The rise, according to, was partially the result of Huawei’s “profits first” tactics, including expanding the business scope, enhancing operating efficiency and minimizing foreign exchange losses.

Huawei’s financial statements suggested that gross profit margin increased to 39.5% in 2017, dropping slightly (around 0.8%) from 40.3% in 2016.

Slow Growing Pace of Core Business Revenue

Among Huawei’s several businesses, enterprise products and services boasted the fastest growth in the last three years.
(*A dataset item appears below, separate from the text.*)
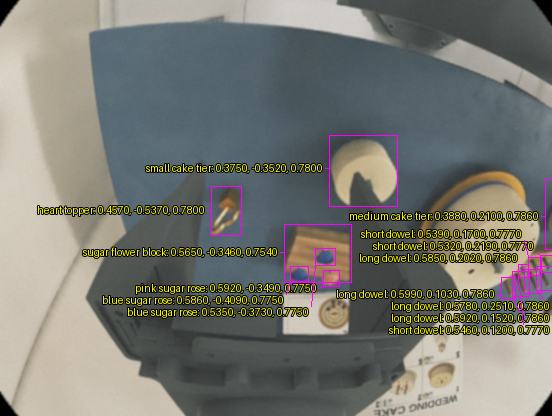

However, the company’s core carrier business, which usually accounted for nearly half of the group's total revenue, encountered a “winter freeze ”.

According to Huawei’s financial reports, sales of cloud, data centre, and other enterprise products and services rose 35.1% to CNY 54.9 billion.

Huawei’s consumer business, including the Honor smartphone brand, shipped 153 million handsets in 2017 with a total sales revenue of CNY 237.2 billion, a slow 31.9% growth, whereas, the segment had risen 43.6% a year earlier.

The company’s core business saw an even bleaker reality when revenue from the carrier business grew only 2.5% to CNY 297.8 billion, in sharp contrast to a 23.6% increase in 2016, 21.4% in 2015, and 16.4% in 2014.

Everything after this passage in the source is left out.